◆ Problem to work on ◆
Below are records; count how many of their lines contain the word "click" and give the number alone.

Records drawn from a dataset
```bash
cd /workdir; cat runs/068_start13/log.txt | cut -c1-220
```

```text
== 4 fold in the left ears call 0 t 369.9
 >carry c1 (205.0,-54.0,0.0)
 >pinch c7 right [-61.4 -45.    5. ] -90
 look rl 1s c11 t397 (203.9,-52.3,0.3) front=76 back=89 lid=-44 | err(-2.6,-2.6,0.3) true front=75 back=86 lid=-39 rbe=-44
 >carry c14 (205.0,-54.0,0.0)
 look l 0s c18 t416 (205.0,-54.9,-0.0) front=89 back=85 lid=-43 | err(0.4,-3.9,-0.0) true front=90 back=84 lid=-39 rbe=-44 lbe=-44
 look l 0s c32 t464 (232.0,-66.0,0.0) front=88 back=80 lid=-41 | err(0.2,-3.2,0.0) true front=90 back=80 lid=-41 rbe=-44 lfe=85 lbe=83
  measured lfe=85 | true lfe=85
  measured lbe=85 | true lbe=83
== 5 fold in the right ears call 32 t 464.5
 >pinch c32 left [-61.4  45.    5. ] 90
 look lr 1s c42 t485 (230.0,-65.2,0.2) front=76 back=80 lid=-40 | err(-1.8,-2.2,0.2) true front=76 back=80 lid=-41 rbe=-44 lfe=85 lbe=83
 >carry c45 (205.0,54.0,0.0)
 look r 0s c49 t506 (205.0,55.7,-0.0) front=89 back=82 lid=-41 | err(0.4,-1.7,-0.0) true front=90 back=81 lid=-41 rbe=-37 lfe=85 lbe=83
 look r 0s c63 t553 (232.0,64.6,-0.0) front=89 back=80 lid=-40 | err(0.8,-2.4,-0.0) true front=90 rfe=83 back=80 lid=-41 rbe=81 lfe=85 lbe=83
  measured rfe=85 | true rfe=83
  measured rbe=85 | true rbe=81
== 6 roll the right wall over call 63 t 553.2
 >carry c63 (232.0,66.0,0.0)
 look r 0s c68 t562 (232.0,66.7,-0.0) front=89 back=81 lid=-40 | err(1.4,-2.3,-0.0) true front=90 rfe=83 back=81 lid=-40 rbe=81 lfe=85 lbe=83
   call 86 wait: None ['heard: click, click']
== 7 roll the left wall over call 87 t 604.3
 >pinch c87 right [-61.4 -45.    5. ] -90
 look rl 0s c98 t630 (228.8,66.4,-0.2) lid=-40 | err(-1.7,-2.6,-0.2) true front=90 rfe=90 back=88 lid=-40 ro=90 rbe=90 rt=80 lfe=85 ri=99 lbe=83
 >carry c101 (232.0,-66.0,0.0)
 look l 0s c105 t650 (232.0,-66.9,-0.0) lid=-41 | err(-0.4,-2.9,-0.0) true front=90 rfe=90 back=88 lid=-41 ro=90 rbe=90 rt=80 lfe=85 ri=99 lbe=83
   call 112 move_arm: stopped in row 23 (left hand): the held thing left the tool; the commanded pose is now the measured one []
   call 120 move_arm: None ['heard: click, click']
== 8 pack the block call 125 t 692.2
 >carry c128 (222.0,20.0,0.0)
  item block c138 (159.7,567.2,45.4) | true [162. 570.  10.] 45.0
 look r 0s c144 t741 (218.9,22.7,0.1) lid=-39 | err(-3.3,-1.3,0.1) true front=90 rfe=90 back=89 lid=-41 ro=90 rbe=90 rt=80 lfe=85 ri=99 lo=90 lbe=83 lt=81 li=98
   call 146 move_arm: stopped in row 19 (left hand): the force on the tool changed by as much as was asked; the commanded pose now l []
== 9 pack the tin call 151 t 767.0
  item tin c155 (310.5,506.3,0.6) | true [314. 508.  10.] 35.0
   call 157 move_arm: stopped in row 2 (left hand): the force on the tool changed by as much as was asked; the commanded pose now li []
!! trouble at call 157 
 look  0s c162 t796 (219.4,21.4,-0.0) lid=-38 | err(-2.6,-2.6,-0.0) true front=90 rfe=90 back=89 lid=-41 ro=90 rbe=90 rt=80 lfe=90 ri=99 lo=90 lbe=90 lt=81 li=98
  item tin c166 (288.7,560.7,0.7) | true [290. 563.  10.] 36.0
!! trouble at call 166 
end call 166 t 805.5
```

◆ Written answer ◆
2